I made my first Movie Tavern on West 7th visitation yesterday.
X-Men.
I probably would not have gone except that I was accompanying two of my sons, one of whom is home for the summer, and the other leaving soon to work in Azirona. And I like comic book themed movies.
The following are the pluses and minuses of the afternoon.
Movie Tavern, plus:
1. Great seats with mini-tables for your food.
2. Great service. Lots of wait staff, quick and unassuming service. Our waiter was more uncaring than unassuming, but more on that later.
3. Great location.
4. Good matinee price and serve-yourself, no line tickets. I like that.
5. Reasonable food prices compared to other movie theaters.
Movie Tavern, minus
1. Small screen. After the Rave theater's huge screen, it's not so much disappointing, as underwhelming for this kind of movie.
2. The food.

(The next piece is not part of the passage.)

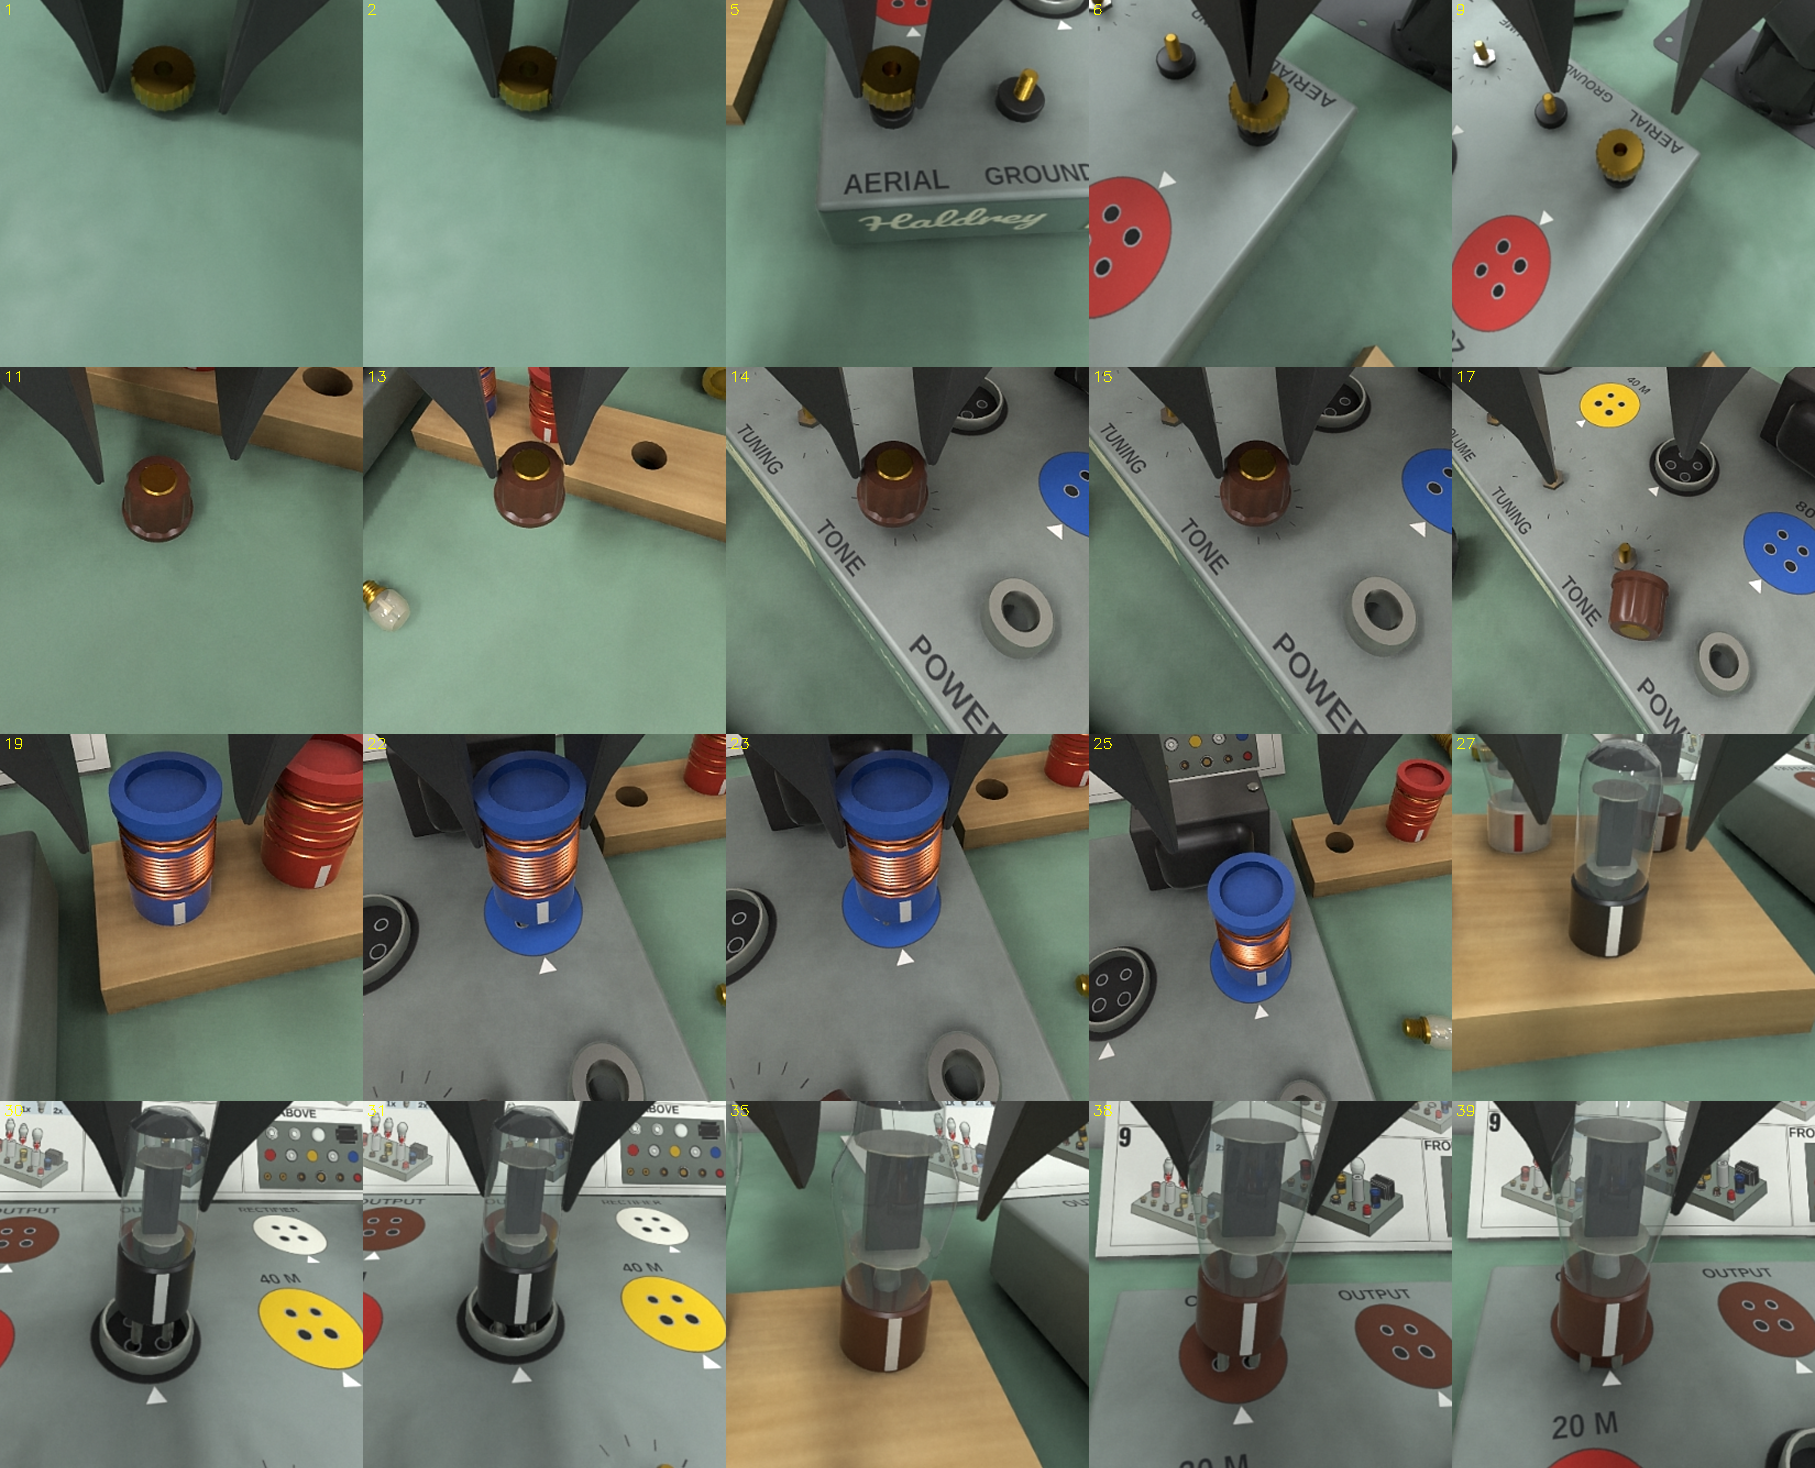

I can't speak to all the food but the chips and queso are god-awful. I'm not sure if the yellow liquid they serve should be called queso. It's really bad. I have heard reports that the other menu items are bad as well.
X-Men, plus.
1. The Wolverine cameo where he tells Magneto and Dr X, "to go
xxxx yourselves," when an attempt was made to recruit him into mutant service. That was his only line, the only memorable line of the movie, and the only scene worth seeing.
X-Men, minus.
1. Who cares about the antics of spare teenage mutants? I sure don't. A girl with mini-wings who can fly and shoot fire spitballs? Most of the movie was spent developing the characters of mutants no one cares about. And the dialogue? "Mutant and proud?" Magneto getting all tongue-tied and teary-eyed after moving a metal satellite tower?
2. This is the worst comic book movie since Daredevil, my favorite comic book hero, by the way. There was not one funny line in the whole movie except for Wolverine's, and there was no drama until the last fifteen minutes. The first hour and a half is spent watching weirdo teenage ninja mutants and b-roll of Kennedy-era, Spy vs. Spy war games with Soviet characters that were approaching campy. At one point I though I was watching a satire of Austin Powers satirizing James Bond. Seriously. It was that bad.
X-Men, plus.
I was with two of my sons at a movie theater laughing, making fun of each other, and cutting-up, which included my promise to order the queso and chips by saying
kwee-so and cheeps in stead
kay-so and chips. I did and the waiter didn't blink, smirk, or even look disdainfully at me; something we all found very amusing, until son-one said that he, the bored waiter, was going to spit in my drink, which worried me until I discovered that the
food deliverers are different than the
food-order takers.
The word, "winnnninnng" was used several times in the course of the afternoon, with some good laugh effect. We did make it through the day without any bathroom humor
(John), but over-large breast humor was invoked at the appropriate moments. All of this said to prove my sister's dictum that most males never get past age fifteen in the maturation process.
Meg, we proved you right once again. I had a great afternoon.
Movie Tavern at West 7th
Agree or disagree on X-Men or the Movie Tavern?